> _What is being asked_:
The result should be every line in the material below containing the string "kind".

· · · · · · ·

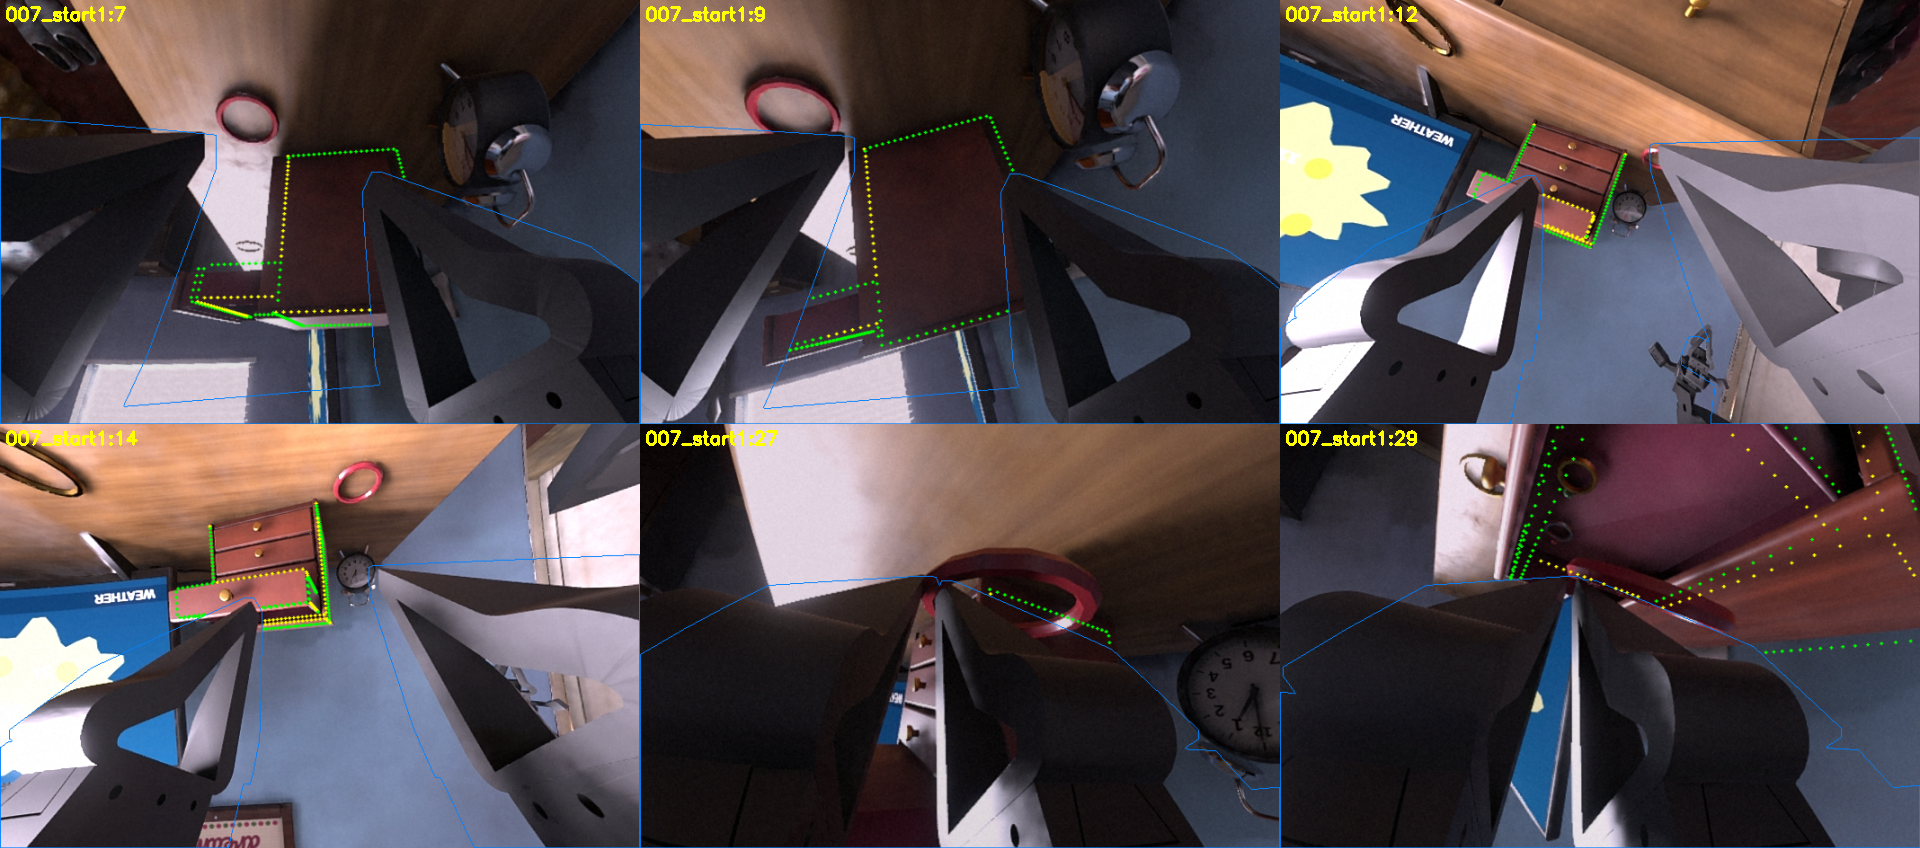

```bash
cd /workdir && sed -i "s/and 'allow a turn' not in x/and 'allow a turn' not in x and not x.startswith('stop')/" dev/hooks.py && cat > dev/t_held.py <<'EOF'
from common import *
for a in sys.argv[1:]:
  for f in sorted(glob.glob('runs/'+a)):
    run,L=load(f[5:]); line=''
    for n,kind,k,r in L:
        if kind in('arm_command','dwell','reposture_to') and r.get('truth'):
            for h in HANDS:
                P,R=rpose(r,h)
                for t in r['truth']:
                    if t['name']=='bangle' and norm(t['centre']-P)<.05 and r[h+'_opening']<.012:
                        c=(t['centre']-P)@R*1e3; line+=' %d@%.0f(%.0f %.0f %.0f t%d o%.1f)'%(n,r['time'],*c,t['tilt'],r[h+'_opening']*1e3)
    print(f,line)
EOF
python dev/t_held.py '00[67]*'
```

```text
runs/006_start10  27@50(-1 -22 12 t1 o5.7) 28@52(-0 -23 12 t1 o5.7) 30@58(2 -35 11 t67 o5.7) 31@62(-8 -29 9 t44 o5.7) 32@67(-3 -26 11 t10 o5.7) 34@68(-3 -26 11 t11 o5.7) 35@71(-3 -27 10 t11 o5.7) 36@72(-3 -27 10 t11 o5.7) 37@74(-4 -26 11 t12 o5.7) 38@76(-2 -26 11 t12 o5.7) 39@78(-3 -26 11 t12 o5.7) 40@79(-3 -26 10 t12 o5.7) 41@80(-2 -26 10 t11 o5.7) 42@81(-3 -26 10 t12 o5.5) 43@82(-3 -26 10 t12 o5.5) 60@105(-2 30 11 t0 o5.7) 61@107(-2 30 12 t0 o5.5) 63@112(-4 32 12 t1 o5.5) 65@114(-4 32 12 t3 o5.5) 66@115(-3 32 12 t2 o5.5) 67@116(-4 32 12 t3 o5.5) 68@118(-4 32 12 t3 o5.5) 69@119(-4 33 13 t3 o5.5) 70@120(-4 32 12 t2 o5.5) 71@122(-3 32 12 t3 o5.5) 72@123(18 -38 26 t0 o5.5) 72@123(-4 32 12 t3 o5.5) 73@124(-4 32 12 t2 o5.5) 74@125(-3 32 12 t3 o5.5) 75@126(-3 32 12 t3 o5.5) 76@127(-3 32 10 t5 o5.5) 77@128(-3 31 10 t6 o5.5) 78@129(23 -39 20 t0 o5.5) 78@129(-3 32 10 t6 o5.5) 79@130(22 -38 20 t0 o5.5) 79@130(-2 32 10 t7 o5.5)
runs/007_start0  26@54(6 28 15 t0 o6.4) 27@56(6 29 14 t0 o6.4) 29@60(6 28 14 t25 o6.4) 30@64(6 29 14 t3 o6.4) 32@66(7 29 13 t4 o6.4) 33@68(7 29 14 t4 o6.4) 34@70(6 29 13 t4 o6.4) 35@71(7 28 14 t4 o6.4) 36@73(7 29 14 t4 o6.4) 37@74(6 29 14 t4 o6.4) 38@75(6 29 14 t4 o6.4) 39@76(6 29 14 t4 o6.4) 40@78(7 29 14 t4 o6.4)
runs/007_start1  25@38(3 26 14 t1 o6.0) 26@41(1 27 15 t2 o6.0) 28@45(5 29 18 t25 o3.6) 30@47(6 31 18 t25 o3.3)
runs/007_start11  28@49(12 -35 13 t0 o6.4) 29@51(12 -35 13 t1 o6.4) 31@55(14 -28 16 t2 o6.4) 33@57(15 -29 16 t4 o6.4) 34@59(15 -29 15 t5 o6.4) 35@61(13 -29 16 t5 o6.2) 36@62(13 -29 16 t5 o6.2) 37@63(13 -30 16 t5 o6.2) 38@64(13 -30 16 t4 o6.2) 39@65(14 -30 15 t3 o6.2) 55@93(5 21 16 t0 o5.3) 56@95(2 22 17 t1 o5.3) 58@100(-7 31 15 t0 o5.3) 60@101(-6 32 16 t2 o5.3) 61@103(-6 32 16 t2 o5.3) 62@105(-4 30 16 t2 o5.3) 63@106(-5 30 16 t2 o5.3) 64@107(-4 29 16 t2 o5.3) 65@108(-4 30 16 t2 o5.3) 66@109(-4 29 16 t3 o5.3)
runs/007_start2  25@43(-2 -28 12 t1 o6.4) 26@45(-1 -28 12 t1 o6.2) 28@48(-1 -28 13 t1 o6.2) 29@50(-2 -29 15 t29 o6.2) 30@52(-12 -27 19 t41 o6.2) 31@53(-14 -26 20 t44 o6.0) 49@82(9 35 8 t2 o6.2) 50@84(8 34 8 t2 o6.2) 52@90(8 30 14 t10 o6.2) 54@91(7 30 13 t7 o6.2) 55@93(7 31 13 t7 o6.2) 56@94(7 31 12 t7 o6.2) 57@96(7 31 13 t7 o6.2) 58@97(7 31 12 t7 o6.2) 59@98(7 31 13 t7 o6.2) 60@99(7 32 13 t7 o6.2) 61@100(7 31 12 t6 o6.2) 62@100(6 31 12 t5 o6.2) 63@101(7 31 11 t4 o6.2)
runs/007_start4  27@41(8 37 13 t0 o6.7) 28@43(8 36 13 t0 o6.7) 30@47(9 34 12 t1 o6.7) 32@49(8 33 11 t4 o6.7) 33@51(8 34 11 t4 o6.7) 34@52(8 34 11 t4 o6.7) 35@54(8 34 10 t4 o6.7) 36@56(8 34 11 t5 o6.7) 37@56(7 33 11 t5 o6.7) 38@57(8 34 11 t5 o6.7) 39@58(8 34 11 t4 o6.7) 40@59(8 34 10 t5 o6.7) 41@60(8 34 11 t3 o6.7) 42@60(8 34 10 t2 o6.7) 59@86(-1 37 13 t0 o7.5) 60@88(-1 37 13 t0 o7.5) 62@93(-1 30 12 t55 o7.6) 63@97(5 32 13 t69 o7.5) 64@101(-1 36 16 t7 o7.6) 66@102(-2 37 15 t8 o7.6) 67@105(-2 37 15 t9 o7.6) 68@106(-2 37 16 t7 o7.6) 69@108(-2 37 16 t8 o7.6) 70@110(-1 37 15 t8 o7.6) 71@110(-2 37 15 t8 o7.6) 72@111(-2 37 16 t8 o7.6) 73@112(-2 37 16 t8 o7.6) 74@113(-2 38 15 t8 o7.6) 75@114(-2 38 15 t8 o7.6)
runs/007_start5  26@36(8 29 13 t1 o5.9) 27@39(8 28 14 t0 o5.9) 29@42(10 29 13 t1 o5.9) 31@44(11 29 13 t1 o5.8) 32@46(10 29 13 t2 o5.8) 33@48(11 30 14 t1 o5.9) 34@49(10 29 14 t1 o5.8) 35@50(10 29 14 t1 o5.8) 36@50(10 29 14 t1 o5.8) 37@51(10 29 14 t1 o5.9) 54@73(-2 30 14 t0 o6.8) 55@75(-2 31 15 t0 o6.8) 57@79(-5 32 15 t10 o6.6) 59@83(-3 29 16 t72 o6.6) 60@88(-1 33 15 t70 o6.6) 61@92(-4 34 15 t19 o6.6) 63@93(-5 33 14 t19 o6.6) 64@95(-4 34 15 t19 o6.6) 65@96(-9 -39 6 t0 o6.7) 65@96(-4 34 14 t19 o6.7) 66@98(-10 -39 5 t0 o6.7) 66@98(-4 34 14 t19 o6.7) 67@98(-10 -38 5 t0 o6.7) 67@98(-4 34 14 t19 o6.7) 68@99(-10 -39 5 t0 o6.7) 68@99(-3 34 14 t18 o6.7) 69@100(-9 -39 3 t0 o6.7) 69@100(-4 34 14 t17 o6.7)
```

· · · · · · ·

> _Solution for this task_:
    for n,kind,k,r in L:
        if kind in('arm_command','dwell','reposture_to') and r.get('truth'):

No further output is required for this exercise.